The ML-based fraud detection engine and analytics layer are hosted on Azure Cloud to leverage scalable compute, GPUs, and managed AI services.
So we end up with a hybrid architecture — some systems on-prem, some on cloud.
🧩 Step 1: Component Placement Decision
Component | Location | Reason |
Core Banking System (CBS) | On-Prem | Legacy vendor-managed, high security & low latency |
Payments Switch (RTGS, UPI, NEFT) | On-Prem | Integrates with NPCI systems, strict RBI controls |
Customer Master Data / PII Store | On-Prem | Data residency & masking requirements |
Event Streaming (Kafka) | On-Prem + Cloud Mirror | On-prem Kafka cluster → replicates selective topics to cloud |
Fraud Detection Microservices (Spring Boot + ML model) | Azure (AKS) | Elastic compute, AI scalability |
Feature Store + ML Model Training | Azure ML / Databricks | GPU compute, parallel model training |
Dashboard & Reporting (Power BI / Grafana) | Azure Cloud | Visualization, secure access via RBAC |
Security / IAM | Hybrid (Azure AD + AD Federation)** | Unified identity + conditional access |
🔄 Step 2: Why Connectivity Was Needed
We needed bidirectional connectivity because:
From On-prem → Cloud
Real-time transaction events from CBS and payments needed to be streamed to cloud for ML scoring.
Fraud engine API hosted on Azure needs to be called synchronously or asynchronously.
From Cloud → On-prem
Once the ML engine flags a suspicious transaction, a response event must go back to CBS or AML system to block or mark the transaction.
So — a low-latency, secure, private connection between on-prem and cloud was essential.

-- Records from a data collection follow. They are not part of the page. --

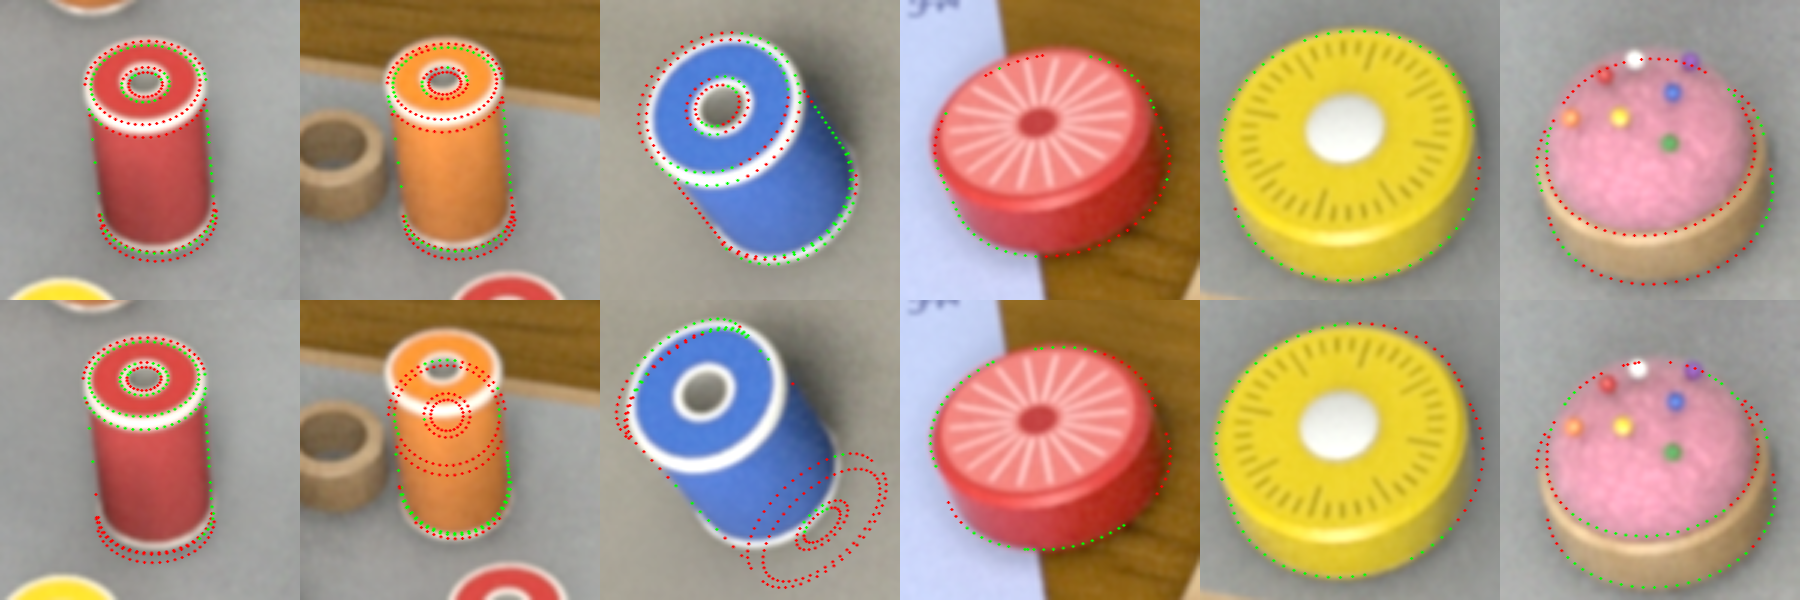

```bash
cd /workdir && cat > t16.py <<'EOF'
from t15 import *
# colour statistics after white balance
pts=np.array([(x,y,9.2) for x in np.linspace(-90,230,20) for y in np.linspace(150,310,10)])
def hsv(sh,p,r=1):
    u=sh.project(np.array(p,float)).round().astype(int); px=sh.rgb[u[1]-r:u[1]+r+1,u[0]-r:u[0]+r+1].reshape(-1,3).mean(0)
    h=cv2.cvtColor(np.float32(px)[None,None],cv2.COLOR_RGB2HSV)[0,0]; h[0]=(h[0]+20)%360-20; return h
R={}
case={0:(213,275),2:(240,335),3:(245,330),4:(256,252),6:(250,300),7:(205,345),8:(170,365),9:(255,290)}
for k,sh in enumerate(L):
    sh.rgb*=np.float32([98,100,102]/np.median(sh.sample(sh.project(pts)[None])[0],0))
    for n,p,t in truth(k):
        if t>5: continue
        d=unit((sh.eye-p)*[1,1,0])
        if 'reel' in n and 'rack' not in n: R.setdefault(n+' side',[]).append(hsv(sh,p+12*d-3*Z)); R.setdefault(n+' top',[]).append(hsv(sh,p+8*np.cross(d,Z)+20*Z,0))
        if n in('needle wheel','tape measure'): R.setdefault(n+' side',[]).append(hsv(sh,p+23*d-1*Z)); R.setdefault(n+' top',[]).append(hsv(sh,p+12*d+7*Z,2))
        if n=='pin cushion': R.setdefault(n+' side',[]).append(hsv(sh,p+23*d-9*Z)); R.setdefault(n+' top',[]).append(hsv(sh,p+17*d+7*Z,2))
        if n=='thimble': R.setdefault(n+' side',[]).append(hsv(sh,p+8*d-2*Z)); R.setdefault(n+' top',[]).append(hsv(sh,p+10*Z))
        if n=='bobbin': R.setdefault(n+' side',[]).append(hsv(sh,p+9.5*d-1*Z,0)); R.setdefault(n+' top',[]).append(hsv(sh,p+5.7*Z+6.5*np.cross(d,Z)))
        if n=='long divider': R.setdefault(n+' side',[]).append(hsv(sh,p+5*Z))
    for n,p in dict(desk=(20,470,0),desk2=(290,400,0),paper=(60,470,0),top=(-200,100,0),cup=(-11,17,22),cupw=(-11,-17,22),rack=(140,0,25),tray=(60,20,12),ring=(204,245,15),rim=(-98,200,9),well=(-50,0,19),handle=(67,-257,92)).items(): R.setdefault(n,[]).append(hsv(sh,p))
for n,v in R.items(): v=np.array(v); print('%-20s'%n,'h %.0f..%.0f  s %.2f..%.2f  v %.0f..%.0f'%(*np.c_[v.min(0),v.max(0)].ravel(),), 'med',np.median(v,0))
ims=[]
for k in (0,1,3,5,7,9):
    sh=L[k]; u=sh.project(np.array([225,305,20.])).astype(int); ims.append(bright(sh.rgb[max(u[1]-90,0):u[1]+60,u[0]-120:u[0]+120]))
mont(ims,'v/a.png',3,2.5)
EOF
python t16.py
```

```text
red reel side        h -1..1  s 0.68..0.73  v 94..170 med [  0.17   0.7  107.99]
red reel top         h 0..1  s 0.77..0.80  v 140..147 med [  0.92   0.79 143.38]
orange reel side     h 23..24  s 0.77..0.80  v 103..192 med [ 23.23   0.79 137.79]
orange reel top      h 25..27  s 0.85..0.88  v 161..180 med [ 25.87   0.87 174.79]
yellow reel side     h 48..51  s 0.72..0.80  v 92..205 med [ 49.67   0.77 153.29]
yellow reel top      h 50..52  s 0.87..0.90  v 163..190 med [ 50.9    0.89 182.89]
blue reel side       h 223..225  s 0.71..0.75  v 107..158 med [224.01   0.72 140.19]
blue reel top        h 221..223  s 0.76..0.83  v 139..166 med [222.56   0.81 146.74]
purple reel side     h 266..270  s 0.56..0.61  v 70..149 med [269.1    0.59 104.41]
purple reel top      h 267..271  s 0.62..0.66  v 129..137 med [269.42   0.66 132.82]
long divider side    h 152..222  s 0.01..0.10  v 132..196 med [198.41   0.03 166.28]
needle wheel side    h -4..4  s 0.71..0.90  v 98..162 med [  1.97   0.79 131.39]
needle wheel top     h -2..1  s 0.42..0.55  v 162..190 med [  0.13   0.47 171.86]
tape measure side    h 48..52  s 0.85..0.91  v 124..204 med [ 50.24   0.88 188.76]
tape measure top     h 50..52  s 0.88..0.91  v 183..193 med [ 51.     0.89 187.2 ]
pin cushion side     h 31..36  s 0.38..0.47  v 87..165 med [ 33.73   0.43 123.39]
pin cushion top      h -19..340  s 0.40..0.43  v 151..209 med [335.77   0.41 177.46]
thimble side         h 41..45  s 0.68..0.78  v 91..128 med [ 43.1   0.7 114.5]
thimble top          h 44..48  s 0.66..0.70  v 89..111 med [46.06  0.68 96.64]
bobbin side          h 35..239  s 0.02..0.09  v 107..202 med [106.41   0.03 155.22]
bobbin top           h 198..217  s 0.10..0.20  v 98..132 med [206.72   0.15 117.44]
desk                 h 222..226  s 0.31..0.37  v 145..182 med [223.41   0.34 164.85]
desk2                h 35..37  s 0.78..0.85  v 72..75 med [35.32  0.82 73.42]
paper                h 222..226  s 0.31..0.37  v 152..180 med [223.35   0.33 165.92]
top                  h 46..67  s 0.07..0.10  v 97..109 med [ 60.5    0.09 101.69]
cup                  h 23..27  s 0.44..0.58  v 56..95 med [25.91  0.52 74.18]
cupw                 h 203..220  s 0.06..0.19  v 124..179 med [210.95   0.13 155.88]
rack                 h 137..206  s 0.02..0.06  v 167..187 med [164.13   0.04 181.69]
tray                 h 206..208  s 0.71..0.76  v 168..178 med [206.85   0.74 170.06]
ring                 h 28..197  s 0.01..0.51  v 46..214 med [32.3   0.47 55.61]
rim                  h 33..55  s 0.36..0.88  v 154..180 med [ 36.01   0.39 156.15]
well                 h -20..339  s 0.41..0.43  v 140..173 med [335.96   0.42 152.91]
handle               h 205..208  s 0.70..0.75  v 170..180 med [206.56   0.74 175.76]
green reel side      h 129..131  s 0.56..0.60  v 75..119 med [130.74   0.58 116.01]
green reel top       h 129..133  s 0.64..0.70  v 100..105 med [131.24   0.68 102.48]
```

☁️ Step 3: Connectivity Design (Hybrid Secure Access)
🔐 Architecture Setup
Private Connectivity
Configured Azure ExpressRoute between bank’s on-prem DC and Azure VNet.
Provides private IP-based routing, <10ms latency.
No public internet exposure.
Network Segmentation
Created separate VNets and subnets for fraud workloads.
Used NSGs + Azure Firewall to control ingress/egress.
Service Access
APIs on cloud exposed via Azure API Management (APIM).
On-prem systems accessed cloud APIs via private endpoint in ExpressRoute circuit.
TLS 1.2 + mutual certificate authentication enabled.
Data Access
On-prem Kafka cluster → mirrored selected topics (transaction events) to Kafka MirrorMaker running on Azure AKS.
PII data tokenized using Vault tokenization service before transmission.
Identity and Security
Active Directory Federation Services (ADFS) integrated with Azure AD.
Conditional access policies enforced based on device, IP, and MFA.
Secrets and certificates stored in Azure Key Vault and synced via HashiCorp Vault on-prem.
🧱 Step 4: Deployment and DevOps Setup
CI/CD Flow
Single Azure DevOps pipeline with:
Build → Unit test → Container image → Push to Azure Container Registry (ACR)
Deploy to AKS (cloud) using Helm.
For on-prem connectors or Kafka consumers, pipeline triggers Jenkins on-prem agent via self-hosted runner.
Configuration Management
Infrastructure as Code via Terraform.
Environment variables parameterized (endpoints, keys, etc.).
Secure deployment approvals using change gates and RBAC policies.
📊 Step 5: Example Data Flow
Sequence Flow Example:
Customer initiates a transaction via Internet Banking → hits Core Banking System (on-prem).
CBS publishes event → On-prem Kafka topic: txn.initiated.
Kafka MirrorMaker streams this event securely to Azure AKS topic fraud.txn.initiated.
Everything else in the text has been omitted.